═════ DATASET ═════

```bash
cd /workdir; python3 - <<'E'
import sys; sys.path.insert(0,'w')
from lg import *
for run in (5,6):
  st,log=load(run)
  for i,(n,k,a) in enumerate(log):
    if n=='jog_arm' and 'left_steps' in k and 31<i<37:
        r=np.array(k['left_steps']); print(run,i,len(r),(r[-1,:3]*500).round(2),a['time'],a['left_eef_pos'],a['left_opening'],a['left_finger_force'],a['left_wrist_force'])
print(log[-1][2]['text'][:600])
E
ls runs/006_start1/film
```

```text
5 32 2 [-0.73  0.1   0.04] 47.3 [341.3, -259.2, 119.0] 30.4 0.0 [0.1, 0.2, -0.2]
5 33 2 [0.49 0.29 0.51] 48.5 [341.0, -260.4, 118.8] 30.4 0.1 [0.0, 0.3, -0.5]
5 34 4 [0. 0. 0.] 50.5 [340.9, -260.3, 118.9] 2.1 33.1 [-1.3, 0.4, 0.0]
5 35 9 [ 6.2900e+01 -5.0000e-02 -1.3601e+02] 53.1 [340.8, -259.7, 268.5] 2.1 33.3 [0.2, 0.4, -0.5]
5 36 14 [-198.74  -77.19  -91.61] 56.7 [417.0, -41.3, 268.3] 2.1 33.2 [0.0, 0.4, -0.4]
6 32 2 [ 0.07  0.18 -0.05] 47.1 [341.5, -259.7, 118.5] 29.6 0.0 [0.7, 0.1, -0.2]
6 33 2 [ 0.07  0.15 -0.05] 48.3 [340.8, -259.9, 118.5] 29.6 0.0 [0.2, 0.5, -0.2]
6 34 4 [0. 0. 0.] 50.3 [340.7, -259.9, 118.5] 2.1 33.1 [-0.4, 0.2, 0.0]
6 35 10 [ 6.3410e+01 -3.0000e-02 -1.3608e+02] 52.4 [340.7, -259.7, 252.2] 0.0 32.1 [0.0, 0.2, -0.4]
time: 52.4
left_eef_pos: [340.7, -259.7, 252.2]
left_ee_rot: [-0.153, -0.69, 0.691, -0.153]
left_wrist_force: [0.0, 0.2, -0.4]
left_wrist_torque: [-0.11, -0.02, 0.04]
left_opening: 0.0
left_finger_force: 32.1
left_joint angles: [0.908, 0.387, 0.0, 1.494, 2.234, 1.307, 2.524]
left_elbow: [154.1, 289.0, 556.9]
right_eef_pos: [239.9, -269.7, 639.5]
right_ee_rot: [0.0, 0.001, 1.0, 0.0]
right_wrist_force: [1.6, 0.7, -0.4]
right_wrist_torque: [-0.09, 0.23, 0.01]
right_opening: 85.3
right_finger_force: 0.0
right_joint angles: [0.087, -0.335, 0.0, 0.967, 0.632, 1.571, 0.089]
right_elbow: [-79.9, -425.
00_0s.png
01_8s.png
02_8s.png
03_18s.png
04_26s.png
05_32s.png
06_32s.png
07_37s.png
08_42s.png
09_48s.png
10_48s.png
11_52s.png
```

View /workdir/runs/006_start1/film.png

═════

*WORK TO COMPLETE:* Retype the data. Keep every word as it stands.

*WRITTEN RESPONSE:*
```bash
cd /workdir; python3 - <<'E'
import sys; sys.path.insert(0,'w')
from lg import *
for run in (5,6):
  st,log=load(run)
  for i,(n,k,a) in enumerate(log):
    if n=='jog_arm' and 'left_steps' in k and 31<i<37:
        r=np.array(k['left_steps']); print(run,i,len(r),(r[-1,:3]*500).round(2),a['time'],a['left_eef_pos'],a['left_opening'],a['left_finger_force'],a['left_wrist_force'])
print(log[-1][2]['text'][:600])
E
ls runs/006_start1/film
```

```text
5 32 2 [-0.73  0.1   0.04] 47.3 [341.3, -259.2, 119.0] 30.4 0.0 [0.1, 0.2, -0.2]
5 33 2 [0.49 0.29 0.51] 48.5 [341.0, -260.4, 118.8] 30.4 0.1 [0.0, 0.3, -0.5]
5 34 4 [0. 0. 0.] 50.5 [340.9, -260.3, 118.9] 2.1 33.1 [-1.3, 0.4, 0.0]
5 35 9 [ 6.2900e+01 -5.0000e-02 -1.3601e+02] 53.1 [340.8, -259.7, 268.5] 2.1 33.3 [0.2, 0.4, -0.5]
5 36 14 [-198.74  -77.19  -91.61] 56.7 [417.0, -41.3, 268.3] 2.1 33.2 [0.0, 0.4, -0.4]
6 32 2 [ 0.07  0.18 -0.05] 47.1 [341.5, -259.7, 118.5] 29.6 0.0 [0.7, 0.1, -0.2]
6 33 2 [ 0.07  0.15 -0.05] 48.3 [340.8, -259.9, 118.5] 29.6 0.0 [0.2, 0.5, -0.2]
6 34 4 [0. 0. 0.] 50.3 [340.7, -259.9, 118.5] 2.1 33.1 [-0.4, 0.2, 0.0]
6 35 10 [ 6.3410e+01 -3.0000e-02 -1.3608e+02] 52.4 [340.7, -259.7, 252.2] 0.0 32.1 [0.0, 0.2, -0.4]
time: 52.4
left_eef_pos: [340.7, -259.7, 252.2]
left_ee_rot: [-0.153, -0.69, 0.691, -0.153]
left_wrist_force: [0.0, 0.2, -0.4]
left_wrist_torque: [-0.11, -0.02, 0.04]
left_opening: 0.0
left_finger_force: 32.1
left_joint angles: [0.908, 0.387, 0.0, 1.494, 2.234, 1.307, 2.524]
left_elbow: [154.1, 289.0, 556.9]
right_eef_pos: [239.9, -269.7, 639.5]
right_ee_rot: [0.0, 0.001, 1.0, 0.0]
right_wrist_force: [1.6, 0.7, -0.4]
right_wrist_torque: [-0.09, 0.23, 0.01]
right_opening: 85.3
right_finger_force: 0.0
right_joint angles: [0.087, -0.335, 0.0, 0.967, 0.632, 1.571, 0.089]
right_elbow: [-79.9, -425.
00_0s.png
01_8s.png
02_8s.png
03_18s.png
04_26s.png
05_32s.png
06_32s.png
07_37s.png
08_42s.png
09_48s.png
10_48s.png
11_52s.png
```

View /workdir/runs/006_start1/film.png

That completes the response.